Luther D. Sunderland, Darwin’s Enigma (Santee, California: Master Books, 1988), p. 157-158



  1. In the interest of fairness, here is opposing research which suggests some craters found in multiple geologic layers. Haven’t been able to locate the original source to determine how they arrived at these dates, but here is the source:

    (Grieve, R.A.F. and P.B. Robertson. 1979. “The Terrestrial Cratering
    Record” Icarus, Vol.38, No.2 (May 1979), pp.212-229).

    Also note that the above source is a bit dated (1979). This should not automatically discredit it, but it should give pause until verified by other more recent research. Just being careful.

  2. you realize this is trying to prove a negative? absence of x proves y. You do know that proving a negative is impossible?

    • “DR.”–Thanks for taking the time to comment.
      I’m not trying to prove anything. I just want to generate some thought. What does it mean that there is little meteor strike evidence in the geologic column?
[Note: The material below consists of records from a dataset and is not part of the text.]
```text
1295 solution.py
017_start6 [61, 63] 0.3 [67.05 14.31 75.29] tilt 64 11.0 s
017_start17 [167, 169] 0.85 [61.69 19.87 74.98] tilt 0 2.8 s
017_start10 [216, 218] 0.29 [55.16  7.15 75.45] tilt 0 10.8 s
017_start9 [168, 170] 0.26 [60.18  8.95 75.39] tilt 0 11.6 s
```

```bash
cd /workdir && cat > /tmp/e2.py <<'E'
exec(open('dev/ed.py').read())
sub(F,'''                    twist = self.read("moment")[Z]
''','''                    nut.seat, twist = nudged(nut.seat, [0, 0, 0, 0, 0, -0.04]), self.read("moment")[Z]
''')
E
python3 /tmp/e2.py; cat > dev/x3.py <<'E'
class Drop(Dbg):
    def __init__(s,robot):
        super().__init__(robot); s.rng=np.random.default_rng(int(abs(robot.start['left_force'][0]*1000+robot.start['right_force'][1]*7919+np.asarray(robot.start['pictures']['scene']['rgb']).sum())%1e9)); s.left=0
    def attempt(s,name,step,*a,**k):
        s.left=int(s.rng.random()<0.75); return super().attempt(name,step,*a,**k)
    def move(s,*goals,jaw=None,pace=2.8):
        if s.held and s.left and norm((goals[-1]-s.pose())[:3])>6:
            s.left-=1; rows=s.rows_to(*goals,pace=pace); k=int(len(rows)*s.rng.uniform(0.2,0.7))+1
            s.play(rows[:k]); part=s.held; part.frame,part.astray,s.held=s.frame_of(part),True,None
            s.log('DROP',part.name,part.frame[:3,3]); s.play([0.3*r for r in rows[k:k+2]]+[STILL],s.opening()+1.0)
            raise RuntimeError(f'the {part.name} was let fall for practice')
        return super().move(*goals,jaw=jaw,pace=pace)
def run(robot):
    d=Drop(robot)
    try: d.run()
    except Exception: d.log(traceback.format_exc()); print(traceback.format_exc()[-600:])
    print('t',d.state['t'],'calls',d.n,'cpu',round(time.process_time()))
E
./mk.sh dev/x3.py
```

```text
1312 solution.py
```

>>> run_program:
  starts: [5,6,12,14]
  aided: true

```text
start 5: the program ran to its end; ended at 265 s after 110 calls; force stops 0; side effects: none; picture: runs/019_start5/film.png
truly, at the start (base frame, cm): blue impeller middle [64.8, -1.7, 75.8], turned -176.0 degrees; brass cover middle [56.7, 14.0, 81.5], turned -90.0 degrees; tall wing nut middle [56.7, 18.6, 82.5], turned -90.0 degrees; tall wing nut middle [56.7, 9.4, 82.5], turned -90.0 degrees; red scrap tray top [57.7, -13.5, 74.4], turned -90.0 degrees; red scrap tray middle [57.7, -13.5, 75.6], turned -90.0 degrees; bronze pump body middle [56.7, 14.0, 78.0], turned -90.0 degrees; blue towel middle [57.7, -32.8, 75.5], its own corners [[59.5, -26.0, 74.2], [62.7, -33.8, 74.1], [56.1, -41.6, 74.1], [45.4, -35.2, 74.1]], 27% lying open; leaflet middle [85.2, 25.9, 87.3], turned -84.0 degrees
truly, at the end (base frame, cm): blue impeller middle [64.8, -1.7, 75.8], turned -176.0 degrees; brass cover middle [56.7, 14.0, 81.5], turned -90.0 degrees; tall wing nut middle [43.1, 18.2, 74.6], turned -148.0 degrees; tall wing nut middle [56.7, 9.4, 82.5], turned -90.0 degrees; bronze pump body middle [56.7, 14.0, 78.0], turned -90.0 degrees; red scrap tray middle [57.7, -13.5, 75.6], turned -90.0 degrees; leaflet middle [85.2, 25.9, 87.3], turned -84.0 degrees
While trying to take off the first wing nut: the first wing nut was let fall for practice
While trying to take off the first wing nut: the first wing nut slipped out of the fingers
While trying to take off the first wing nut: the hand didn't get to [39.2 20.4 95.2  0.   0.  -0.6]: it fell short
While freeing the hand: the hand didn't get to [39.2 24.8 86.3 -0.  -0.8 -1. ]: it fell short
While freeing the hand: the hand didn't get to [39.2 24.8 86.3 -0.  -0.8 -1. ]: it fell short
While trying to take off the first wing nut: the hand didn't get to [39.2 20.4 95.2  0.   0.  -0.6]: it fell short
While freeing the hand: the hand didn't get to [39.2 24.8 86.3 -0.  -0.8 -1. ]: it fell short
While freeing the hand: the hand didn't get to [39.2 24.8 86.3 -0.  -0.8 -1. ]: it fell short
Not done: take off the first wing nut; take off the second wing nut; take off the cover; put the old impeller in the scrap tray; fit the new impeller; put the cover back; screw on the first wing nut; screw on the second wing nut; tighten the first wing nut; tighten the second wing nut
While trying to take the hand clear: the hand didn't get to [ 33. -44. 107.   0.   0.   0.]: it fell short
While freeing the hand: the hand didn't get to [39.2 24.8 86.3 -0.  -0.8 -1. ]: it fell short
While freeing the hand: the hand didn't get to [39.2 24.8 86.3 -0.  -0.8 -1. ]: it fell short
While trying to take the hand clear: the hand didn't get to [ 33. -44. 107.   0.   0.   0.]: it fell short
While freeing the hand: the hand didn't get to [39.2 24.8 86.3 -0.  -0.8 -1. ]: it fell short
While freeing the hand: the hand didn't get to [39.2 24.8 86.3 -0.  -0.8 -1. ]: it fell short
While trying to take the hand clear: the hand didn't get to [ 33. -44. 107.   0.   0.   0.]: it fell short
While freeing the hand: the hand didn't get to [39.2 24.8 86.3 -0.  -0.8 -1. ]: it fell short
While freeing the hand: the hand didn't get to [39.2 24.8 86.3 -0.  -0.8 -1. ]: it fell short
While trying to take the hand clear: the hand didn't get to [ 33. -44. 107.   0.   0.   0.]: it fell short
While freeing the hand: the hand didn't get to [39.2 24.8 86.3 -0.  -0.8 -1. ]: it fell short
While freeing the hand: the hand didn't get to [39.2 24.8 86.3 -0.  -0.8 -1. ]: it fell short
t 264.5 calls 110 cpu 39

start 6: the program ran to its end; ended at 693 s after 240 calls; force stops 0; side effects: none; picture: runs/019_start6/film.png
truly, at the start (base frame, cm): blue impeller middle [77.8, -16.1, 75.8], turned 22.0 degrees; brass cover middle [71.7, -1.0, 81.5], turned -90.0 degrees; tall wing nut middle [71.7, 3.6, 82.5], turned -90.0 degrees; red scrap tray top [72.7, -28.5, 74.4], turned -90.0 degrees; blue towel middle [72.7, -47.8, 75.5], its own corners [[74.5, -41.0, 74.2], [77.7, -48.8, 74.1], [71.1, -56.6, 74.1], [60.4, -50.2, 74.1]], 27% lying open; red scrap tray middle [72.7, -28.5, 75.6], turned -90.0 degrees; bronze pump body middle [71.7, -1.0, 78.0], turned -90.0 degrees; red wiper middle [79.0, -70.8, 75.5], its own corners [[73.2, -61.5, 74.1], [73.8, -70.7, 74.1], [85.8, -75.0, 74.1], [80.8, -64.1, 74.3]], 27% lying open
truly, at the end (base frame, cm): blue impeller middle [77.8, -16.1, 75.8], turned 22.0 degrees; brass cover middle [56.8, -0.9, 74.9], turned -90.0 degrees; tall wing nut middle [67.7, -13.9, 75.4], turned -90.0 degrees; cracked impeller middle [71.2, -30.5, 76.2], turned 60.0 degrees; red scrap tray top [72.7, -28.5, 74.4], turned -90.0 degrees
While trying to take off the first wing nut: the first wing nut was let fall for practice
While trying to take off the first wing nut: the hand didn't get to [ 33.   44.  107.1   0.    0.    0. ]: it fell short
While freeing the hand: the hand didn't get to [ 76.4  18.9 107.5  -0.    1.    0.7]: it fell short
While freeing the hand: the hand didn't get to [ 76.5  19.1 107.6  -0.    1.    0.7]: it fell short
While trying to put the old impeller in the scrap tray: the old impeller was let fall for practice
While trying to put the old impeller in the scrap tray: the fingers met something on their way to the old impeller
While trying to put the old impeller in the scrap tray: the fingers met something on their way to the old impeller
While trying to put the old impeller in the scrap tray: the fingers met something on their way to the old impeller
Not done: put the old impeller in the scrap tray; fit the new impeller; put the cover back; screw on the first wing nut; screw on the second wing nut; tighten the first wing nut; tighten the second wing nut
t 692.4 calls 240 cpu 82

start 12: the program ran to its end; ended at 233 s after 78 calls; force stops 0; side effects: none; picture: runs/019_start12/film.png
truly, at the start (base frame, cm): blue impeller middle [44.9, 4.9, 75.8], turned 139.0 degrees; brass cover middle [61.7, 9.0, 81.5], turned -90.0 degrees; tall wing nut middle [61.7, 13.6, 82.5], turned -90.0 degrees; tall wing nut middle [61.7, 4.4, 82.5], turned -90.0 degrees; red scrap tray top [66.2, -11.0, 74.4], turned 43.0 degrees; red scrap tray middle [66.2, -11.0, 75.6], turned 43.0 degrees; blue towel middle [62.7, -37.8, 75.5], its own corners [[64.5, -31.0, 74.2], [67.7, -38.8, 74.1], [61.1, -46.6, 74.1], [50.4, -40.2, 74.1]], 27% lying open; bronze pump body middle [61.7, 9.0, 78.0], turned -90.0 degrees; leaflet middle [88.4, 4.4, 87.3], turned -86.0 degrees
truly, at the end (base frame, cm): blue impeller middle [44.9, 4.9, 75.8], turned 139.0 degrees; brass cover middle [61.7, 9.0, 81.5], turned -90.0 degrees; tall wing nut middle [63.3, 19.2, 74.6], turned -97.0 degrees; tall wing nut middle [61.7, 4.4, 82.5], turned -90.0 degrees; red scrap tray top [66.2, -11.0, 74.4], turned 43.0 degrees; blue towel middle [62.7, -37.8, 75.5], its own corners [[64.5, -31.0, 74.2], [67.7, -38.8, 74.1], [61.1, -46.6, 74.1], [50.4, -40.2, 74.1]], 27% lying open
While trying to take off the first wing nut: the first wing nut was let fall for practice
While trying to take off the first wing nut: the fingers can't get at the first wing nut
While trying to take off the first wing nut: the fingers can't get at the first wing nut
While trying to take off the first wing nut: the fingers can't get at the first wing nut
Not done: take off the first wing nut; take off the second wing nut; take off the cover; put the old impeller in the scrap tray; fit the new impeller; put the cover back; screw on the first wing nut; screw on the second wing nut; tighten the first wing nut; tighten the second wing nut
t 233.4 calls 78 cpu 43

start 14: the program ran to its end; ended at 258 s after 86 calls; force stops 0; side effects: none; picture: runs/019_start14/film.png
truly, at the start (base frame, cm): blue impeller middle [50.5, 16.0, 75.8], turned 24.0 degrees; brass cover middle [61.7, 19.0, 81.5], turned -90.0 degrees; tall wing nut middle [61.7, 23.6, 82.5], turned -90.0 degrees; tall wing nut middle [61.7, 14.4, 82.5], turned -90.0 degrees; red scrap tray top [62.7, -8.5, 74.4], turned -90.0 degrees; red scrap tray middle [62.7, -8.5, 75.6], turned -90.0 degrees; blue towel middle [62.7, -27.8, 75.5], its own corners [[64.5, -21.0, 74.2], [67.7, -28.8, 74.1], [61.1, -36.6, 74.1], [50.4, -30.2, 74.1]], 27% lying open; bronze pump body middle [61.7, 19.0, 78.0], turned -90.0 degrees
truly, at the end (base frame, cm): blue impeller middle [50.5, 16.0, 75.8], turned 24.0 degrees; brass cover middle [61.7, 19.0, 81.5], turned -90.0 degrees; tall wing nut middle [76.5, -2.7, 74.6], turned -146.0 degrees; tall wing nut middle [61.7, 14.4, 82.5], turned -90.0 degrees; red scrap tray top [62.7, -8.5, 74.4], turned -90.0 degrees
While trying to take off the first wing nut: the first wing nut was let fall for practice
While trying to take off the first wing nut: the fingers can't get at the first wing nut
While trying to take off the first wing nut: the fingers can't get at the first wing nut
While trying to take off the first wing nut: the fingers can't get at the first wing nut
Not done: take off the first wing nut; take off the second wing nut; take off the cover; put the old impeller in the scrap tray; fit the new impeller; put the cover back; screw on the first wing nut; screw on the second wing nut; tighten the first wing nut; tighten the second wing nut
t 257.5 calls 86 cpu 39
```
What implications does that have to long ages of evolution? This is just one example of the mountain of evidence which seems to favor a young earth.

  3. I understand the point of all these topics, I just wanted to point out that this line of reasoning is illogical and it’s impossible to prove something in this manner. It’s like saying, “I woke up and put on my lucky shoes and it did not rain. that must mean my lucky shoes prevent rain.” Same idea with lack of meteor strikes proving something.

    just my two cents

  4. I do know it is impossible to prove a negative. But again, I am not saying this lack of evidence “proves” anything by itself. But it is consistent with a young earth and adds to the weighty case against long ages. By itself–interesting but inconclusive. Added to other evidence–part of a strong case which grows stronger with each new discovery (in my young-earth opinion). But that opinion has been developed by objective analysis of the evidence for and against evolution.

  5. Just out of curiosity could you show me an objective measurement (non-theoretical) that shows a young earth? by non-theoretical I mean an experiment where the results were quantified, not just a mental exercise done only on paper.

  6. “DR.” here is one:
    It concerns polonium radiohaloes in granite. It is quite long and technical (and admittedly over my head). But maybe you can grasp it better than I can. I always believe in providing the best info available and it has an extensive bibliography.

    The gist is that polonium passed thru the granite leaving a halo that happened too quickly to allow for millions of years of gradual cooling.

  7. That is quite esoteric, i’m more of a molecular bio guy. but from what i got out of that was in order for the radiohalos to form in the young earth time scale it would require accelerated decay, which has never been observed.

    What about distant starlight? i’ve never heard an objective response to this. the only responses i’ve heard have have basically been “god did it”. what are your thoughts on this?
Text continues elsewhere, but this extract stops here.